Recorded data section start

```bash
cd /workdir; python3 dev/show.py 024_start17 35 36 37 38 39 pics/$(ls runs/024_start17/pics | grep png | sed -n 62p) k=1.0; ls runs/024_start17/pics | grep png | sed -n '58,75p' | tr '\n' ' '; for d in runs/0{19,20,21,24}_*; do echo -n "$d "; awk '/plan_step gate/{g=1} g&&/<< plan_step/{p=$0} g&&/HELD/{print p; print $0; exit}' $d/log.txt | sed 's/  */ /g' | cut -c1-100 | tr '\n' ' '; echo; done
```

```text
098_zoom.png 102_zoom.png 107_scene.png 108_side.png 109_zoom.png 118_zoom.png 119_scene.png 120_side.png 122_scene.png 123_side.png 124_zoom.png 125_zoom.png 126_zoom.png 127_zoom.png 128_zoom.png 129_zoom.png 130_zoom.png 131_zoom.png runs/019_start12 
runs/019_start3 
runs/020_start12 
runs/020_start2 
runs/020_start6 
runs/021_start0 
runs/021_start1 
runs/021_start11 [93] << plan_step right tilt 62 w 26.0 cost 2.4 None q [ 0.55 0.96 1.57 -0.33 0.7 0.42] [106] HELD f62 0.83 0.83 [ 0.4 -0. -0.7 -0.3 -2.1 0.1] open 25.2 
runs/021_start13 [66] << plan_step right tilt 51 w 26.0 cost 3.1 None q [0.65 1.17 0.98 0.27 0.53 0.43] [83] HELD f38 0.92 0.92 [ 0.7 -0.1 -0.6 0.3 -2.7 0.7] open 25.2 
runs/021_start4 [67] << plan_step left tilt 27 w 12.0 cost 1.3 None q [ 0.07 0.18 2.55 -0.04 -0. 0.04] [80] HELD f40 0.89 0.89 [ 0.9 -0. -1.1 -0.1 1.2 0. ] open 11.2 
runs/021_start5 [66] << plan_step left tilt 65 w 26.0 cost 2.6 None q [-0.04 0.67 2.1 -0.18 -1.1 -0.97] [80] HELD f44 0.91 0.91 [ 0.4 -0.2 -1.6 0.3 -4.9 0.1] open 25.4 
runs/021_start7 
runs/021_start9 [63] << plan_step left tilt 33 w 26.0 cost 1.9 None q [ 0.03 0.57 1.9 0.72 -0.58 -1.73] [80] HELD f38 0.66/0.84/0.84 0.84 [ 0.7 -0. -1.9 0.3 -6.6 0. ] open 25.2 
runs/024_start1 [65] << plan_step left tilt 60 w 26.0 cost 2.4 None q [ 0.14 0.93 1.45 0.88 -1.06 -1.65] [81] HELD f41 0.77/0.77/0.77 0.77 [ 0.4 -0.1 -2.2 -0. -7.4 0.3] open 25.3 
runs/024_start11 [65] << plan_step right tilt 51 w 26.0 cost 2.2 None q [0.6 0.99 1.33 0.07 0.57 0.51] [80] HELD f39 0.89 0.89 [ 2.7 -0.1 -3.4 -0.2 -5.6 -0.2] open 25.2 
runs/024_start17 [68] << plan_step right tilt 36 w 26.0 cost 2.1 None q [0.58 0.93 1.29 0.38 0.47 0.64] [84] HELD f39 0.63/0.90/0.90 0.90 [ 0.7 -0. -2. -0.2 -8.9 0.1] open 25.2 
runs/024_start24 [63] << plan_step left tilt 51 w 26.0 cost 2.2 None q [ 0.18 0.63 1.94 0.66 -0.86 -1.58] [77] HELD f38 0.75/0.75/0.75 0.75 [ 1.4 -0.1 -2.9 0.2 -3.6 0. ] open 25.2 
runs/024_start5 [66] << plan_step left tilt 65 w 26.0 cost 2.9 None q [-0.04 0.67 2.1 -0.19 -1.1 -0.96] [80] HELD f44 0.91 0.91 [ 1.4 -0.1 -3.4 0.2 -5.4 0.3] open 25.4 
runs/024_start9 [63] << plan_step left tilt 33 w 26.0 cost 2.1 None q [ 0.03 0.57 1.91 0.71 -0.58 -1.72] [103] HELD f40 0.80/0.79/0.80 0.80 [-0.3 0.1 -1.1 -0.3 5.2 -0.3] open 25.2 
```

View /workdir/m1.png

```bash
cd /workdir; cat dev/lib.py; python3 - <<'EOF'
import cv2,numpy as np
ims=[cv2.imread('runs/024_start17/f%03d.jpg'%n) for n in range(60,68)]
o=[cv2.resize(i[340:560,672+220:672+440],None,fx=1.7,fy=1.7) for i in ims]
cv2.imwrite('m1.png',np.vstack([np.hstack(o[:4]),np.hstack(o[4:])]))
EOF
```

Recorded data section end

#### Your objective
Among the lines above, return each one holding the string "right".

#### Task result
runs/021_start11 [93] << plan_step right tilt 62 w 26.0 cost 2.4 None q [ 0.55 0.96 1.57 -0.33 0.7 0.42] [106] HELD f62 0.83 0.83 [ 0.4 -0. -0.7 -0.3 -2.1 0.1] open 25.2 
runs/021_start13 [66] << plan_step right tilt 51 w 26.0 cost 3.1 None q [0.65 1.17 0.98 0.27 0.53 0.43] [83] HELD f38 0.92 0.92 [ 0.7 -0.1 -0.6 0.3 -2.7 0.7] open 25.2 
runs/024_start11 [65] << plan_step right tilt 51 w 26.0 cost 2.2 None q [0.6 0.99 1.33 0.07 0.57 0.51] [80] HELD f39 0.89 0.89 [ 2.7 -0.1 -3.4 -0.2 -5.6 -0.2] open 25.2 
runs/024_start17 [68] << plan_step right tilt 36 w 26.0 cost 2.1 None q [0.58 0.93 1.29 0.38 0.47 0.64] [84] HELD f39 0.63/0.90/0.90 0.90 [ 0.7 -0. -2. -0.2 -8.9 0.1] open 25.2 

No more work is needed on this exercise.